Раскрыв кошелек, нашел в нем две свои визитки.

Протянул одну из них через стол Конни.

Она надела очки для чтения (они висели у нее на цепочке, обвивая шею) и изучала мою визитную карточку до странности долго. Дольше, чем потребовалось бы на то, чтобы дважды прочитать каждое слово на ней, каждое число.

– Вы живете в Сан-Хосе?

– Да.

– А я-то решила, что вы живете в Л-А[19].

– Нет уж, спасибо.

Она засмеялась.

– Так, где вы остановились?

– В «Двойном дереве», всего несколько кварталов от университета.

Я не сказал, что уже выписался из гостиницы и не намеревался оставаться еще на ночь. Надеялся, что еще отыщется свободный номер. Если нет, то найдется в какой-нибудь другой гостинице.

– А-а. Отлично. Это всего в трех-четырех кварталах от моего отеля, по-моему. Возможно, я обеспокою вас просьбой отвезти меня обратно: избавить меня от вызова такси. Я не взяла машину в аренду, поскольку не выношу ездить в незнакомых городах. А есть ли город, более незнакомый, чем Л-А? Я вас спрашиваю.

Я слегка улыбнулся и обнаружил, что ломаю голову над вопросом, ругает ли она себя когда-нибудь за излишнюю болтливость.

Потом выражение ее лица незаметно переменилось. Стало менее добродушным.

– Вы ведь приехали сюда не только ради этого, так?

Мне стало неловко, будто меня поймали на лжи или на прегрешении.

– Именно ради, вообще-то. Да.

– Знаете, есть другие исследователи, направление работы которых больше связано с пересадкой органов.

– Только они не читали лекций нигде на западе. А вы читали.


По пути обратно к гостинице Конни спросила:

– Что помнит ваша реципиентка?

– Всего лишь меня. По-моему. Она всего лишь помнит меня. Клянется, что в ту же минуту, когда я вошел к ней в больничную палату, она меня узнала. И полюбила меня.

– Обычное дело, – кивнула Конни. – Коль скоро сердцу суждено что-то помнить, приходится полагать, что любимые-близкие будут вспоминаться в первую очередь.

Я молча вел машину несколько кварталов. Меня поражало, до чего ж я устал. То и дело приходилось собирать все силы, чтоб быть уверенным, что я не ошибаюсь, ведя машину в состоянии, слишком близком ко сну.

Голос Конни заставил меня вздрогнуть:

– Вы ее любите?

– Кого? – Вопрос глупый, полагаю, но, возможно, она имела в виду Лорри.

– Вашу реципиентку.

Я был ошеломлен, вопрос совершенно ошарашил меня.

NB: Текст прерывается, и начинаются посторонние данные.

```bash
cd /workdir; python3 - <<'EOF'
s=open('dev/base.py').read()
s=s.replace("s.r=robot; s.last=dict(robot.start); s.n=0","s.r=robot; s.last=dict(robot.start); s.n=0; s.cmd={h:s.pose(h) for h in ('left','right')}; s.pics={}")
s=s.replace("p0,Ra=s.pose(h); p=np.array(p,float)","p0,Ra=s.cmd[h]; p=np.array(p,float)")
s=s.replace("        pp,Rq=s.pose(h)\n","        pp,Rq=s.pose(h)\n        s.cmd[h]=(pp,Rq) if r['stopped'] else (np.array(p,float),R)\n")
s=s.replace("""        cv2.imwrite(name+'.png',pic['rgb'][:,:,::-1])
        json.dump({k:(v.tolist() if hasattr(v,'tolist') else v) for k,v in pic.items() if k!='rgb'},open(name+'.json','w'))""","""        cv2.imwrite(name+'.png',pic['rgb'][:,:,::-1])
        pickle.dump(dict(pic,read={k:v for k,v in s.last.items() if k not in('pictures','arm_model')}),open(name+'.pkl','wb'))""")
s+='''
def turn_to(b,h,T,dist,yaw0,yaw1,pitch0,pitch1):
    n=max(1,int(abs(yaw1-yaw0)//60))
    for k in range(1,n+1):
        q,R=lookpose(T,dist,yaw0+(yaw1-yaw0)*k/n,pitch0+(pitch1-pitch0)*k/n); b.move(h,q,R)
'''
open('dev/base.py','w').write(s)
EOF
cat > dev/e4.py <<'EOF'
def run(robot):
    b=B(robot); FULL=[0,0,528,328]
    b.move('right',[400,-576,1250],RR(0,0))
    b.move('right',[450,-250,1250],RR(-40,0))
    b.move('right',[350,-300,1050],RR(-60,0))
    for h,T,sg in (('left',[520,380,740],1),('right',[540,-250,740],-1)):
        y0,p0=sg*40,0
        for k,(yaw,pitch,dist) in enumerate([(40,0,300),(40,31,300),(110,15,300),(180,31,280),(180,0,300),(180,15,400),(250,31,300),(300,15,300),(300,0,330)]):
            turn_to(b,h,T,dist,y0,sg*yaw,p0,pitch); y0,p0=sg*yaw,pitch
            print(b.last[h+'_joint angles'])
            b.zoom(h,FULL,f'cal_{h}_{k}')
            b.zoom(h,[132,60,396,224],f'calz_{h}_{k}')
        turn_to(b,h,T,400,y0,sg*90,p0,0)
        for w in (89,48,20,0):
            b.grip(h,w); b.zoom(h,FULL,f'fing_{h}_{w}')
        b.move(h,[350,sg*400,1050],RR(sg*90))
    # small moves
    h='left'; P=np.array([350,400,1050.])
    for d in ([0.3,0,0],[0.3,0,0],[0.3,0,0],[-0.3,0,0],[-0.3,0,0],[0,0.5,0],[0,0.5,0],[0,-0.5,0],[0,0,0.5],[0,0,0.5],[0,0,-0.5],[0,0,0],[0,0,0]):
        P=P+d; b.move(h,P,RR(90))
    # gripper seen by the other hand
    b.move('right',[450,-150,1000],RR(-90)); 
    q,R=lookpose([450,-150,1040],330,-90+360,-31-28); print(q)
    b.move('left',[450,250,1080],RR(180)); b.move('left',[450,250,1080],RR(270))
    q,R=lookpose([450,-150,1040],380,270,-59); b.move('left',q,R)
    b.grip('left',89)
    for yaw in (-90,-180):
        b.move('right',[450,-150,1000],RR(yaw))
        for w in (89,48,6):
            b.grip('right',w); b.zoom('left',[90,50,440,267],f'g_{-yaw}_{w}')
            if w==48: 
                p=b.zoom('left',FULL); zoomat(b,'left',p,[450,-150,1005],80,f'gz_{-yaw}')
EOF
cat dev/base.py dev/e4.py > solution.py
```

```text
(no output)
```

Не мог понять, зачем ей было спрашивать о таком.

– Нет. Я не люблю Виду. Как можно? Она еще дитя.

– А-а, – заговорила Конни, меняя тон. – Она ребенок. Большая разница. Постойте… как она могла быть ребенком? Как бы размер подходил для пересадки?

– Да нет. Она не малютка. Ей что-то около девятнадцати. Или, может, сейчас уже двадцать.

– А-а. Такое, значит, дитя.

Я попробовал разобраться в тоне, каким это было сказано, но у меня ничего не вышло.

– Она… на самом деле ребенок. Страдает анорексией и совершенно не в себе, почти всю свою жизнь прожила вне мира сего и… что говорить, поверьте, если б вы встретились с ней, то поняли бы, что я имею в виду. Она всего лишь ребенок.

– Значит, ваша любовь больше направлена на сердце, бьющееся у нее в груди.

– Да. Нечто, больше похожее на это.

– Я была уверена, что тут есть кое-что, что вы очень сильно любите. Это пробивается наружу.